Nommée en l'honneur des autochtones autochtones du territoire, la gare facilite non seulement le transit, mais célèbre également l'identité ancestrale du lieu, devenant un point de rencontre entre passé et avant-garde.
Au cœur de l'Europe, le Gare de Mons (Belgique) -œuvre du célèbre Santiago Calatrava- traduit la monumentalité sculpturale en fluidité spatiale.

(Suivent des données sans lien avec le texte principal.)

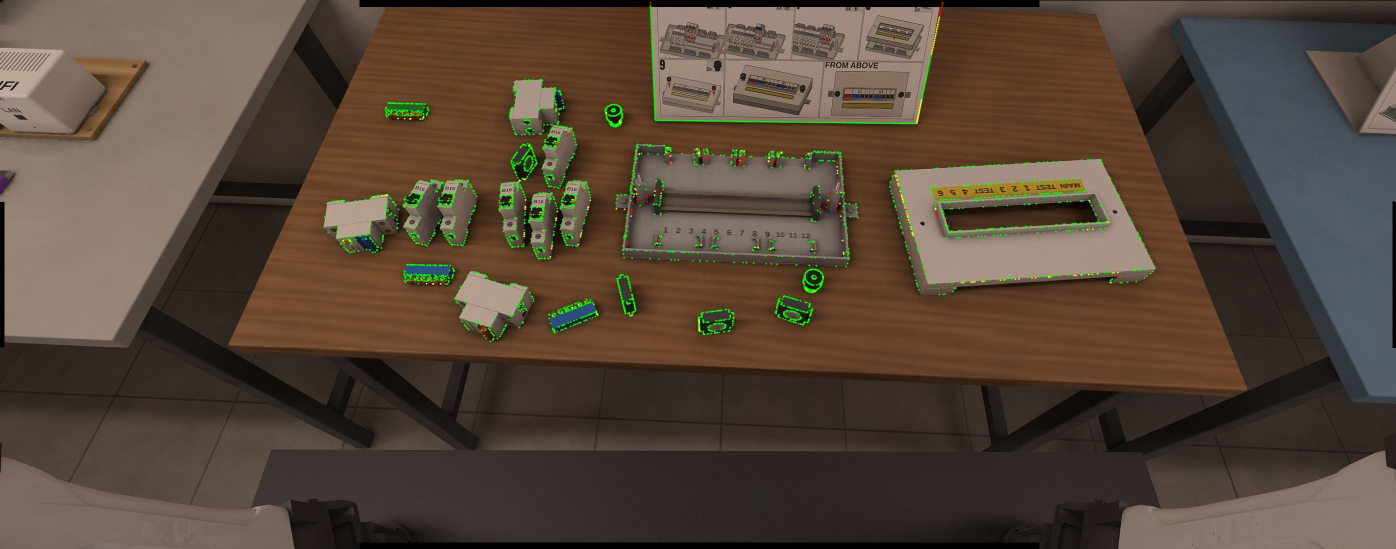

Sa structure blanche en acier et en verre trace un arc continu de 165 mètres qui relie le centre historique aux quartiers modernes, constituant une sorte de pont entre tradition et progrès.
Plus qu'une simple gare ferroviaire, le bâtiment agit comme une galerie habitable où la lumière, les courbes et les matières évoquent le silence d'une cathédrale contemporaine. Le résultat est une expérience qui transforme le transit en contemplation, un équilibre entre mouvement et sérénité.
De Chine, le Gare de Baiyunà Guangzhou, propose une vision du futur où durabilité et urbanisme convergent naturellement. Conçue par Nikken Sekkei, cette infrastructure intermodale articule trains à grande vitesse, métros et bus sous un même toit, mais elle le fait en rompant avec la rigidité habituelle des transports de masse.
Son parcours circulaire à plusieurs niveaux, entrelacé de jardins et d'espaces verts, transforme le parcours en une promenade dans un parc suspendu. Baiyun n'est pas seulement un nœud ferroviaire : c'est un écosystème urbain qui invite à la rencontre sociale, un modèle d'architecture écologique qui redéfinit la manière dont une gare peut être intégrée au pouls vital de la ville.
La France se démarque également dans cette édition avec deux propositions qui illustrent la polyvalence du design contemporain : à Saint-Denis, le Gare de Pleyelsigné Kengo Kuma & Associates, affiche un espace souterrain qui surprend par sa chaleur. À trente-cinq mètres sous terre, la lumière naturelle pénètre par de grandes ouvertures et se répand sur les surfaces en bois, créant une atmosphère sereine dans un environnement habituellement dominé par le béton.
A quelques kilomètres de là, à Villejuif, le Gare de Gustave Roussyconçu par Dominique Perrault, met l'accent sur la luminosité comme élément central : un atrium cylindrique couronné d'une verrière de soixante-dix mètres permet à la lumière de descendre jusqu'aux quais, cinquante mètres plus bas. Les reflets métalliques qui entourent l'espace transforment le trafic quotidien en une expérience sensorielle, où la lumière se déplace au rythme du voyageur.
La tournée se termine en Arabie Saoudite, où Riyad concentre deux des gares les plus innovantes au monde. Le Gare KAFDconçu par Zaha Hadid Architects, combine un design de lignes fluides inspiré des dunes du désert avec une fonction stratégique : être le cœur du système de transport automatisé le plus étendu de la planète. Sa structure, d'apparence organique, reflète la recherche d'une mobilité future respectueuse de la nature et engagée dans l'efficacité.
À son tour, le Gare de Qasr Al Hokmconçu par Snøhetta, plonge dans la tradition locale avec un auvent conique inversé qui capte la lumière de l'extérieur et la projette sous terre. À l’intérieur, les murs en pisé et le jardin souterrain évoquent l’architecture Najdi, intégrant patrimoine, innovation et vie quotidienne dans un même espace.